玄関に飛び込んだ私の目に映ったのは、部屋の隅で身を寄せ合い、ガタガタと震えている弟と妹の姿だった。 十歳のレオが、七歳のマリーを必死に庇うように抱きしめている。 床には割れた花瓶。父との思い出のアンティークチェアは、脚が折られて無惨な姿を晒していた。


「……何の真似ですか」


私は震える足を叱咤し、男たちの前に立ちふさがった。 男の一人──熊のように大柄で、見るからに質の悪い借金取りが、ニタニタと笑いながら近づいてくる。


「よう、やっとお戻りか。
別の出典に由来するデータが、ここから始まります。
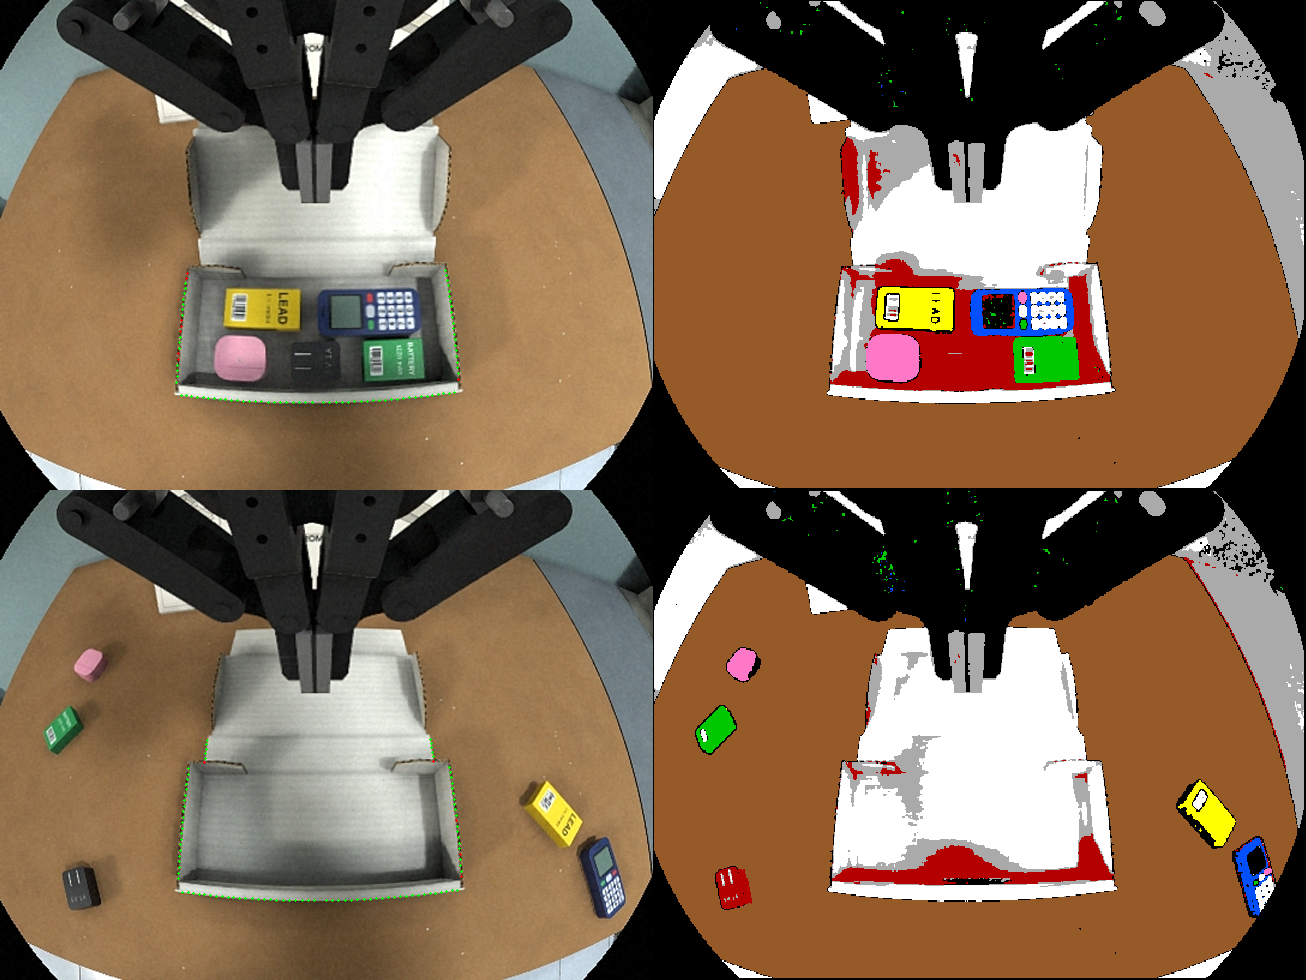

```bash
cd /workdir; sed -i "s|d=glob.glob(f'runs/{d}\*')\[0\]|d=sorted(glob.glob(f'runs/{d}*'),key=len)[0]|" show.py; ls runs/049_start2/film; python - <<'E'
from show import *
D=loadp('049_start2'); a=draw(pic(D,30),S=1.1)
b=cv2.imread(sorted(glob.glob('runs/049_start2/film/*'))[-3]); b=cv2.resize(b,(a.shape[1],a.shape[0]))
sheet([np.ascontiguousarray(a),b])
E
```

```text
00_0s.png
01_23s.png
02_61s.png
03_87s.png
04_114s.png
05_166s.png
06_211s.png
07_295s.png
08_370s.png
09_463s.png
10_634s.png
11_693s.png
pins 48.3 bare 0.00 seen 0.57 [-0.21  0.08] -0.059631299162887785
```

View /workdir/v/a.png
待ってたぜ、貧乏お嬢様」


「不法侵入と器物破損です。衛兵を呼びますよ」


「ハッ! 呼べよ。だがな、衛兵が来る頃には、このガキどもは『行方不明』になってるだろうがな」


男がレオたちの方へ一歩踏み出す。

私は反射的にその前に割り込んだ。


「子供には手を出さないで! 父が亡くなってまだ二年です。返済計画なら、先月提出したはずでしょう!」


「あんなふざけた計画書で納得できるかよ! 親父が死んで借金がチャラになるとでも思ったか?

連帯保証人の責任は、遺族が引き継ぐんだよ!」


男の手が私の胸ぐらを掴み上げた。 足が浮く。

首が締まり、呼吸が苦しい。


「いいか、俺たちは慈善事業じゃねえんだ。親がいないなら尚更、ガキだけで五千万ベルなんて返せるわけねえだろ?」


「かはっ……だ、から……働いて……」


「お前の皿洗いバイトでか? 笑わせるな。……金がねえなら、代わりのモンを差し出してもらわねえとなあ」


男の目が、卑猥に歪んだ。


「お前と、そこのガキ二人だ。海外の富豪なら、没落貴族の子供をペットにしたがる奴もいる。

三人合わせりゃ、まあ元金くらいにはなるだろうよ」


人身売買。 背筋が凍りついた。こいつらは本気だ。 数年前に母を病気で亡くし、二年前に父を過労と心労で亡くした。 私に残されたのは、この借金と、まだ幼い二人の弟妹だけ。 私が守らなきゃいけない。

私が親代わりにならなきゃいけないのに。


「やめ……離し……っ!」


「暴れるなよ。商品に傷がつくだろうが!」


男が拳を振り上げる。 私はギュッと目を閉じた。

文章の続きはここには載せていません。